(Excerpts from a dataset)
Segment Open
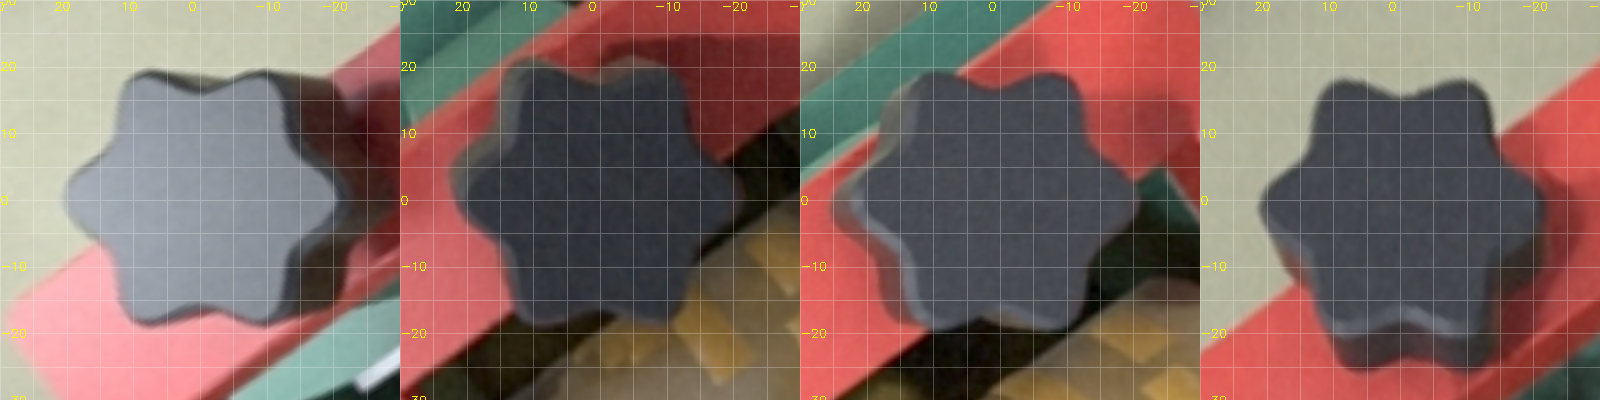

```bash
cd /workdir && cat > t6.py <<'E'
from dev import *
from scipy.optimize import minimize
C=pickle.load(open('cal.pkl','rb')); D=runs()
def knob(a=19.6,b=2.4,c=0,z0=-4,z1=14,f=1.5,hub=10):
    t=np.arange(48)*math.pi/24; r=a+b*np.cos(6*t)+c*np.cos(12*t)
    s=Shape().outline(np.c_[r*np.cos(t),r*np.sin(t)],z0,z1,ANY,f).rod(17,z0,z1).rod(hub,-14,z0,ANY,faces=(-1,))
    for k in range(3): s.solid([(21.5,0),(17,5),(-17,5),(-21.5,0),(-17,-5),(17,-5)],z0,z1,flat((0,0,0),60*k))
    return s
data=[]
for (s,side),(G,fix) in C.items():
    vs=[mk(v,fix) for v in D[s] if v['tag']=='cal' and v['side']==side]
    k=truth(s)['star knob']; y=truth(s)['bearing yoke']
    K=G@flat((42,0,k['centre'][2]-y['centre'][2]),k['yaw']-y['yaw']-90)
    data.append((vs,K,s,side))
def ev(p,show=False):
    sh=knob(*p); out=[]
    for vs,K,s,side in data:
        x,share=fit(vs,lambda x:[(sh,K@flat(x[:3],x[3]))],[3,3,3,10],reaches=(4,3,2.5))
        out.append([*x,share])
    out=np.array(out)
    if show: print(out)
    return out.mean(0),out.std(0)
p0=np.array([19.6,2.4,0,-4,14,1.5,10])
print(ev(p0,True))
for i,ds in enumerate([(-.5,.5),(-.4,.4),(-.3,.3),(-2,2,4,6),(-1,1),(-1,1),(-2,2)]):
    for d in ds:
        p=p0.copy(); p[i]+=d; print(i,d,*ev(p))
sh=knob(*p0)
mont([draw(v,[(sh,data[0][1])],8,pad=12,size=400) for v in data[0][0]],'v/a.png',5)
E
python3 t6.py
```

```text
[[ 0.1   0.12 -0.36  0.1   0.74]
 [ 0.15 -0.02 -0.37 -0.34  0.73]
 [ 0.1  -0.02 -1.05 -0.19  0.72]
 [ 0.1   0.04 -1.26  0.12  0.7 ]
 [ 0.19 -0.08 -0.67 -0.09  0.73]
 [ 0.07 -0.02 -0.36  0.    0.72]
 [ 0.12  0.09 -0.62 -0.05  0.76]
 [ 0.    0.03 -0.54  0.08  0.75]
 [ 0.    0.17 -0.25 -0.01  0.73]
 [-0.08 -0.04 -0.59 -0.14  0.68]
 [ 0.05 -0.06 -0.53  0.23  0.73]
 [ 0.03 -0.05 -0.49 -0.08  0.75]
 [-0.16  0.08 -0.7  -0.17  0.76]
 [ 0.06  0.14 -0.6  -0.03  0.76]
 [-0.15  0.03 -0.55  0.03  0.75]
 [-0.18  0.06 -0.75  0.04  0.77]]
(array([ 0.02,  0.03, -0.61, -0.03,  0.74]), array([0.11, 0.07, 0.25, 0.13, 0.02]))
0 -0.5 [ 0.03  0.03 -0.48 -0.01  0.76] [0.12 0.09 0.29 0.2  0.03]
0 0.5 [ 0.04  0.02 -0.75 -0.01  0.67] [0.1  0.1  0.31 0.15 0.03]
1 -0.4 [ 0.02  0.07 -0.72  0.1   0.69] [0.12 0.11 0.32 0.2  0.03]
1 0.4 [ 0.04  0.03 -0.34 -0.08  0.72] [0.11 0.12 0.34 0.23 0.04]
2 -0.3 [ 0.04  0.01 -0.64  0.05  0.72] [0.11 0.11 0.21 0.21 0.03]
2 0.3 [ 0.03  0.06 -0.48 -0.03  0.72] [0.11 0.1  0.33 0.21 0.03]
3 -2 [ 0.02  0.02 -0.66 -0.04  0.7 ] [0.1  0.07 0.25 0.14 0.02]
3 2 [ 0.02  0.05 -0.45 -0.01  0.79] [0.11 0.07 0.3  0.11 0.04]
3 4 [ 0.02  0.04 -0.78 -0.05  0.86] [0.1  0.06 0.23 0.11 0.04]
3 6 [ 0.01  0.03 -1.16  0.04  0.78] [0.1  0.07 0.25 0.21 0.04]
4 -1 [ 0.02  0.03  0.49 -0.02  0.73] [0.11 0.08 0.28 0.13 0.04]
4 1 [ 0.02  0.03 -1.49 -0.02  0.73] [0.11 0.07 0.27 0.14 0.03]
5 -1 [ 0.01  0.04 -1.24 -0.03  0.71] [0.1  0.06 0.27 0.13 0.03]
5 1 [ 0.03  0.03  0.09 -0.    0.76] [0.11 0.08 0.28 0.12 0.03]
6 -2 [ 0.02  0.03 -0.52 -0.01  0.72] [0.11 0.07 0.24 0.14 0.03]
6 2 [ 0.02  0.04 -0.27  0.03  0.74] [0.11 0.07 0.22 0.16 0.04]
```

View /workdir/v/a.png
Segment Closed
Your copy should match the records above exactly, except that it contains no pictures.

```bash
cd /workdir && cat > t6.py <<'E'
from dev import *
from scipy.optimize import minimize
C=pickle.load(open('cal.pkl','rb')); D=runs()
def knob(a=19.6,b=2.4,c=0,z0=-4,z1=14,f=1.5,hub=10):
    t=np.arange(48)*math.pi/24; r=a+b*np.cos(6*t)+c*np.cos(12*t)
    s=Shape().outline(np.c_[r*np.cos(t),r*np.sin(t)],z0,z1,ANY,f).rod(17,z0,z1).rod(hub,-14,z0,ANY,faces=(-1,))
    for k in range(3): s.solid([(21.5,0),(17,5),(-17,5),(-21.5,0),(-17,-5),(17,-5)],z0,z1,flat((0,0,0),60*k))
    return s
data=[]
for (s,side),(G,fix) in C.items():
    vs=[mk(v,fix) for v in D[s] if v['tag']=='cal' and v['side']==side]
    k=truth(s)['star knob']; y=truth(s)['bearing yoke']
    K=G@flat((42,0,k['centre'][2]-y['centre'][2]),k['yaw']-y['yaw']-90)
    data.append((vs,K,s,side))
def ev(p,show=False):
    sh=knob(*p); out=[]
    for vs,K,s,side in data:
        x,share=fit(vs,lambda x:[(sh,K@flat(x[:3],x[3]))],[3,3,3,10],reaches=(4,3,2.5))
        out.append([*x,share])
    out=np.array(out)
    if show: print(out)
    return out.mean(0),out.std(0)
p0=np.array([19.6,2.4,0,-4,14,1.5,10])
print(ev(p0,True))
for i,ds in enumerate([(-.5,.5),(-.4,.4),(-.3,.3),(-2,2,4,6),(-1,1),(-1,1),(-2,2)]):
    for d in ds:
        p=p0.copy(); p[i]+=d; print(i,d,*ev(p))
sh=knob(*p0)
mont([draw(v,[(sh,data[0][1])],8,pad=12,size=400) for v in data[0][0]],'v/a.png',5)
E
python3 t6.py
```

```text
[[ 0.1   0.12 -0.36  0.1   0.74]
 [ 0.15 -0.02 -0.37 -0.34  0.73]
 [ 0.1  -0.02 -1.05 -0.19  0.72]
 [ 0.1   0.04 -1.26  0.12  0.7 ]
 [ 0.19 -0.08 -0.67 -0.09  0.73]
 [ 0.07 -0.02 -0.36  0.    0.72]
 [ 0.12  0.09 -0.62 -0.05  0.76]
 [ 0.    0.03 -0.54  0.08  0.75]
 [ 0.    0.17 -0.25 -0.01  0.73]
 [-0.08 -0.04 -0.59 -0.14  0.68]
 [ 0.05 -0.06 -0.53  0.23  0.73]
 [ 0.03 -0.05 -0.49 -0.08  0.75]
 [-0.16  0.08 -0.7  -0.17  0.76]
 [ 0.06  0.14 -0.6  -0.03  0.76]
 [-0.15  0.03 -0.55  0.03  0.75]
 [-0.18  0.06 -0.75  0.04  0.77]]
(array([ 0.02,  0.03, -0.61, -0.03,  0.74]), array([0.11, 0.07, 0.25, 0.13, 0.02]))
0 -0.5 [ 0.03  0.03 -0.48 -0.01  0.76] [0.12 0.09 0.29 0.2  0.03]
0 0.5 [ 0.04  0.02 -0.75 -0.01  0.67] [0.1  0.1  0.31 0.15 0.03]
1 -0.4 [ 0.02  0.07 -0.72  0.1   0.69] [0.12 0.11 0.32 0.2  0.03]
1 0.4 [ 0.04  0.03 -0.34 -0.08  0.72] [0.11 0.12 0.34 0.23 0.04]
2 -0.3 [ 0.04  0.01 -0.64  0.05  0.72] [0.11 0.11 0.21 0.21 0.03]
2 0.3 [ 0.03  0.06 -0.48 -0.03  0.72] [0.11 0.1  0.33 0.21 0.03]
3 -2 [ 0.02  0.02 -0.66 -0.04  0.7 ] [0.1  0.07 0.25 0.14 0.02]
3 2 [ 0.02  0.05 -0.45 -0.01  0.79] [0.11 0.07 0.3  0.11 0.04]
3 4 [ 0.02  0.04 -0.78 -0.05  0.86] [0.1  0.06 0.23 0.11 0.04]
3 6 [ 0.01  0.03 -1.16  0.04  0.78] [0.1  0.07 0.25 0.21 0.04]
4 -1 [ 0.02  0.03  0.49 -0.02  0.73] [0.11 0.08 0.28 0.13 0.04]
4 1 [ 0.02  0.03 -1.49 -0.02  0.73] [0.11 0.07 0.27 0.14 0.03]
5 -1 [ 0.01  0.04 -1.24 -0.03  0.71] [0.1  0.06 0.27 0.13 0.03]
5 1 [ 0.03  0.03  0.09 -0.    0.76] [0.11 0.08 0.28 0.12 0.03]
6 -2 [ 0.02  0.03 -0.52 -0.01  0.72] [0.11 0.07 0.24 0.14 0.03]
6 2 [ 0.02  0.04 -0.27  0.03  0.74] [0.11 0.07 0.22 0.16 0.04]
```

View /workdir/v/a.png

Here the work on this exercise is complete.